Phase III of the Pharma Initiative is expected to assist member countries in:
• Institutionalizing and operationalizing a CPPM.
• Improving the efficiency of forecasting, quantification, and supply chain management of pharmaceutical products.
• Promoting good pharmaceutical procurement practices.
• Strengthening their bargaining power in relation to pharmaceutical manufacturers.
Qualifications/special skills
Masters degree in public health, medicine, social sciences, pharmacy, or other related fields. Courses certificates in logistics, essential drugs, health system strengthening, and financing would be an asset.
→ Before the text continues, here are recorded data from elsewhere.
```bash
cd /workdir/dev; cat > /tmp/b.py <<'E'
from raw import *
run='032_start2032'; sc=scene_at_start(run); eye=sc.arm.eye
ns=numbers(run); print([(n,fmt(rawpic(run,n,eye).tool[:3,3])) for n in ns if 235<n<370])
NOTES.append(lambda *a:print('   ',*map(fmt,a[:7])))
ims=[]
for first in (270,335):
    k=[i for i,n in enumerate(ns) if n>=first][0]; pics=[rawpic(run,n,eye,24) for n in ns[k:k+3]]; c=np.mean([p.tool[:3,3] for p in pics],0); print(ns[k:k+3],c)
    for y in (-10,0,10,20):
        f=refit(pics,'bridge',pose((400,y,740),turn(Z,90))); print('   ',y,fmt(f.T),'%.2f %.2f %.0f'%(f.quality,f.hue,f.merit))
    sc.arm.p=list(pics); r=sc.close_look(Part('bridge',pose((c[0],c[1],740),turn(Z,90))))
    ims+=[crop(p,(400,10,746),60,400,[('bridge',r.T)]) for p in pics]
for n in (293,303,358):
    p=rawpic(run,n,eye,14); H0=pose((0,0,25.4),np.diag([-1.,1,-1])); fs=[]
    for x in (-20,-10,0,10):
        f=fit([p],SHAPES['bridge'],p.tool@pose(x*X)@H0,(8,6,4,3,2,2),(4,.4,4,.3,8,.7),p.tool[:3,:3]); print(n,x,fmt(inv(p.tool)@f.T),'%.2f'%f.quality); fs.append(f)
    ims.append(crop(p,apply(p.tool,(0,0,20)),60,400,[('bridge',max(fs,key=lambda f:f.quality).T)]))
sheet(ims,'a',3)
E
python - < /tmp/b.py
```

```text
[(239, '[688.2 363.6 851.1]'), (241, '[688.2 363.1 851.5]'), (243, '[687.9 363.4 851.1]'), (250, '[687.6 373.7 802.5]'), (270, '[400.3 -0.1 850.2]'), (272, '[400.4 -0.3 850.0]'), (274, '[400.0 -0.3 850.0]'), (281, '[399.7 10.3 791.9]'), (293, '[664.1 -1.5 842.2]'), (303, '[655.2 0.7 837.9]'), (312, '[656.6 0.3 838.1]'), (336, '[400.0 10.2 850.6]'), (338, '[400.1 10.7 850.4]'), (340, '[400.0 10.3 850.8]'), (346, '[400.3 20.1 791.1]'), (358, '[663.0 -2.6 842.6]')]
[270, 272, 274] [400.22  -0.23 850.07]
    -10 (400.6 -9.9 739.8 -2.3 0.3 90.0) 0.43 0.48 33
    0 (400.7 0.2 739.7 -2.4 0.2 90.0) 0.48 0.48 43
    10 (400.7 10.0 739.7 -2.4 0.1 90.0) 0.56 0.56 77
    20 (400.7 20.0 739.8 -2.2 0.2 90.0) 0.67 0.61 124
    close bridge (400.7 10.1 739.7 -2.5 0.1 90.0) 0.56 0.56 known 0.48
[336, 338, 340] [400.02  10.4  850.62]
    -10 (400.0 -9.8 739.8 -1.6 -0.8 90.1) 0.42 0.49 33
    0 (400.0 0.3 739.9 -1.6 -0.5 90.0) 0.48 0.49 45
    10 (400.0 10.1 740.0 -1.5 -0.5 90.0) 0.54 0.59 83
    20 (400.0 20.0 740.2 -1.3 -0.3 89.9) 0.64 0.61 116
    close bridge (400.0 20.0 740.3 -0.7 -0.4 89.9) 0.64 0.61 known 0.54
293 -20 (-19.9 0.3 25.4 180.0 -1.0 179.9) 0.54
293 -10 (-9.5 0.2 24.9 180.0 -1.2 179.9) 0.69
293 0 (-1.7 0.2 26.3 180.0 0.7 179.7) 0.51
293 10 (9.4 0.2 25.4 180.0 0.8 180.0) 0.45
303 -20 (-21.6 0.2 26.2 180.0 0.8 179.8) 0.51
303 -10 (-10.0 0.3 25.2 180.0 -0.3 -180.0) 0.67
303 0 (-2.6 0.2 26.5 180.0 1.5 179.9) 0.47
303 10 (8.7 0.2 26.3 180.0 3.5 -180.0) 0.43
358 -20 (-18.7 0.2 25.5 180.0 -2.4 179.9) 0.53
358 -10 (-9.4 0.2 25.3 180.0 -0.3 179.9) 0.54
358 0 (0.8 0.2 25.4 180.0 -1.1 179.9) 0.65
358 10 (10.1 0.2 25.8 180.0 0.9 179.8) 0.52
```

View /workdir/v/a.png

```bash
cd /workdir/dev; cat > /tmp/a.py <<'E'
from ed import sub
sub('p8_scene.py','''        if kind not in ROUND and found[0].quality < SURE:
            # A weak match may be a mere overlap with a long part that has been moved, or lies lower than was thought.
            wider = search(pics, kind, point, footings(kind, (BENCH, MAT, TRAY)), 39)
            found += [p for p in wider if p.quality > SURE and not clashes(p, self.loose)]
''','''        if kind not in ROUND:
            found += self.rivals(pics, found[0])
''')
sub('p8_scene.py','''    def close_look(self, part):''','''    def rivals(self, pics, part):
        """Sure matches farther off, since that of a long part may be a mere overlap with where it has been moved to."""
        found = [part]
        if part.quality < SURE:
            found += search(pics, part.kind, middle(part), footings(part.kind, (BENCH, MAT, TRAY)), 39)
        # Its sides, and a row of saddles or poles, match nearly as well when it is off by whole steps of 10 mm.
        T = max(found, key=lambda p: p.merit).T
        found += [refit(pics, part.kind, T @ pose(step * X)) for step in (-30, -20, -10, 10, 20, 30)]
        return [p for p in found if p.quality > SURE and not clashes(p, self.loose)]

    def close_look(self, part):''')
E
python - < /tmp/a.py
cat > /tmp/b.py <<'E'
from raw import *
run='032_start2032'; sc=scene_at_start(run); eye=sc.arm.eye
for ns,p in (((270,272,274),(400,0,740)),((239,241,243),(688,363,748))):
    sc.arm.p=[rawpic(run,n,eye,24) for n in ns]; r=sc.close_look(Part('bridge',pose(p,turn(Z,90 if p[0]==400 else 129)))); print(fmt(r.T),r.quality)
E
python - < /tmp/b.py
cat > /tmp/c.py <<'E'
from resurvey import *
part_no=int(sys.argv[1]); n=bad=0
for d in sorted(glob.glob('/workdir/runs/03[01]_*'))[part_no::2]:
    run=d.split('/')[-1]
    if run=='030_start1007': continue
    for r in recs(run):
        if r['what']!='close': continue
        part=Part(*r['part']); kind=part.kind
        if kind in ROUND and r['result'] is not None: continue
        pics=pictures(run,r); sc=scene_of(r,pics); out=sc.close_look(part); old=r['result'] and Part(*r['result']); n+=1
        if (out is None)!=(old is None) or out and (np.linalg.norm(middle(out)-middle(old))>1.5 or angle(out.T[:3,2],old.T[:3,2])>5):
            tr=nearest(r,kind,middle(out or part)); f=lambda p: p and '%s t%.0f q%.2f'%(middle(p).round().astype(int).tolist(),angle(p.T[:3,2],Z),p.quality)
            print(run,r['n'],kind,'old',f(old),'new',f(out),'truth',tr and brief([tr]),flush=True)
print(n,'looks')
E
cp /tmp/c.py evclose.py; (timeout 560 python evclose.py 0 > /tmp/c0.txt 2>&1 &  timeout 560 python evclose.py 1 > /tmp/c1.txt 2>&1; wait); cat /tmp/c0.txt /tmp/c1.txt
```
A minimum of eight years of progressively responsible professional experience in logistics systems and pharmaceutical supplies management in the public sector. Extensive knowledge of supply management: forecasting, warehousing, distribution, transportation, and logistics information systems. Health sector-specific experience, including experience with public health systems in developing countries, health commodity supply market, logistics, and inventory management related to pharmaceuticals and medical supplies. Familiarity with UN development programmes and working procedures would be an asset.
Languages
English and French are the working languages of the United Nations Secretariat and is required for this TOR given the need for extensive engagement with countries.
No Fee
THE UNITED NATIONS DOES NOT CHARGE A FEE AT ANY STAGE OF THE RECRUITMENT PROCESS (APPLICATION, INTERVIEW MEETING, PROCESSING, OR TRAINING). THE UNITED NATIONS DOES NOT CONCERN ITSELF WITH INFORMATION ON APPLICANTS’ BANK ACCOUNTS.